Diplomazia in movimento: Mosca guarda a Est e critica l'Europa
Il Cremlino contesta la regolarità del voto ungherese. Lavrov tesse una tela diplomatica tra Pechino e Ankara per riaprire i negoziati
La Russia torna a far sentire la propria voce sullo scacchiere internazionale, muovendosi lungo un doppio binario che alterna la fermezza polemica verso l'Unione Europea a un'intensa attività diplomatica in Asia e Medio Oriente.
Il Cremlino ha sollevato forti critiche nei confronti delle istituzioni europee in merito alla gestione e alle reazioni riguardanti le recenti elezioni in Ungheria. Secondo Mosca, le pressioni esercitate da Bruxelles su Budapest rappresenterebbero un’indebita ingerenza nei processi democratici interni di uno Stato sovrano. La Russia accusa l'Europa di utilizzare "due pesi e due misure" nella valutazione della legittimità dei processi elettorali, alimentando una tensione mai così alta tra le due potenze.

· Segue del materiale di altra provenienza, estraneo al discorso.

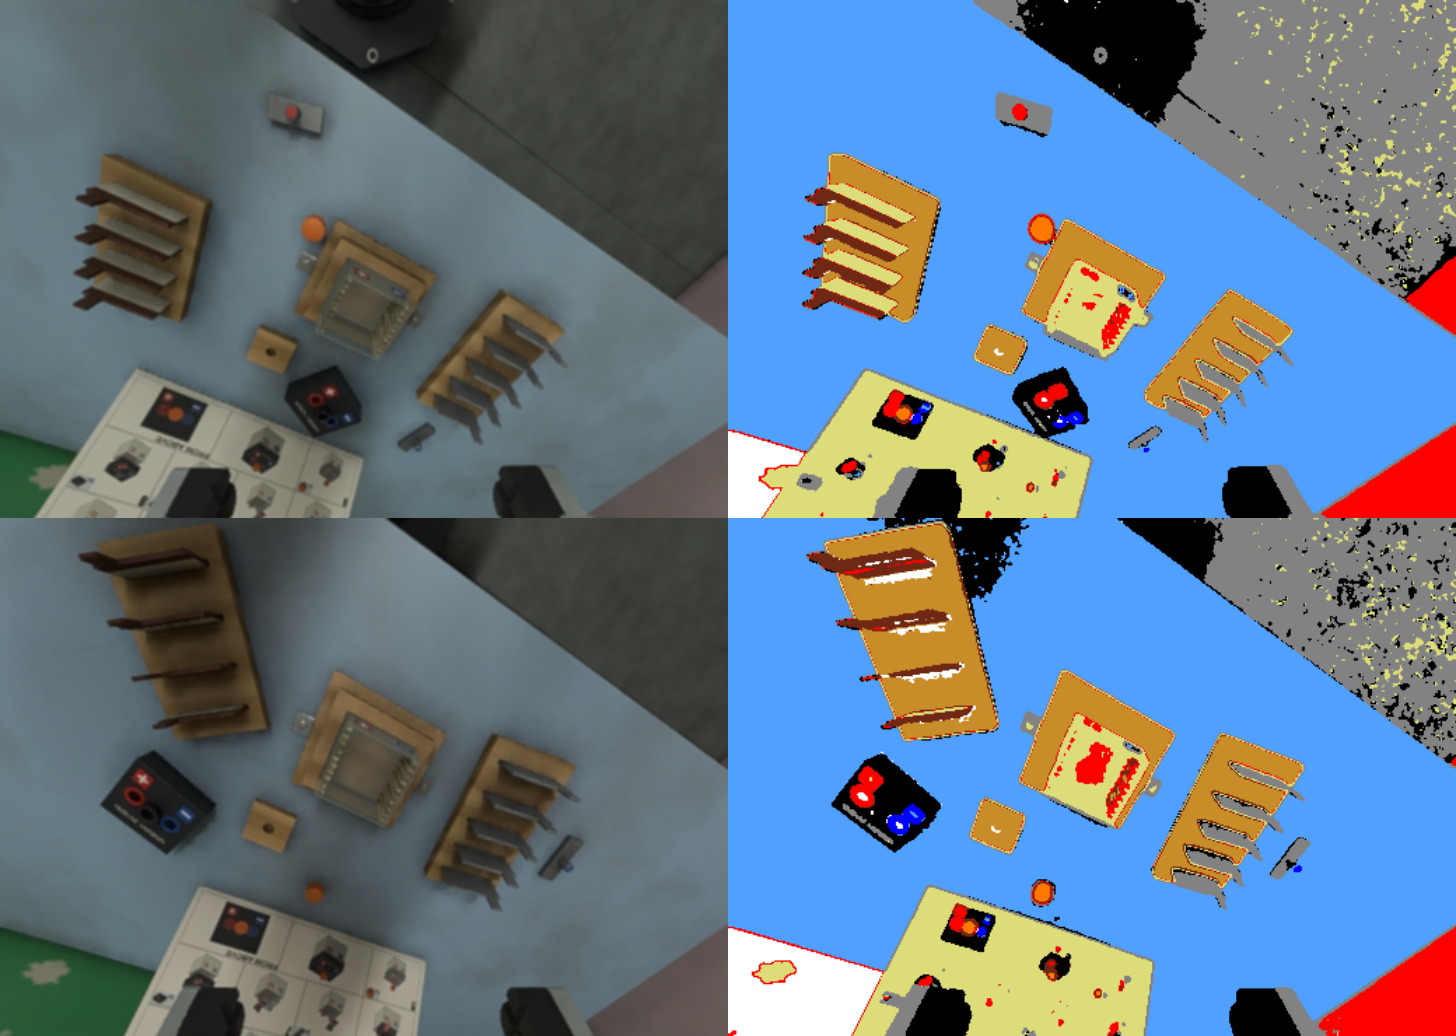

Parallelamente allo scontro verbale con l’Occidente, il Ministro degli Esteri russo, Sergej Lavrov, ha intrapreso una missione diplomatica cruciale che lo ha visto protagonista di incontri di alto livello in Cina e Turchia.
Il dato più rilevante che emerge da questo tour diplomatico è la possibile ripresa dei colloqui per risolvere il conflitto in Ucraina. Nonostante la rigidità delle posizioni ufficiali, fonti diplomatiche indicano che i passaggi in Cina e Turchia potrebbero aver gettato le basi per un nuovo round di negoziati. La mediazione turca, in particolare, sembra essere l'unico canale rimasto aperto in grado di far sedere nuovamente le parti attorno a un tavolo.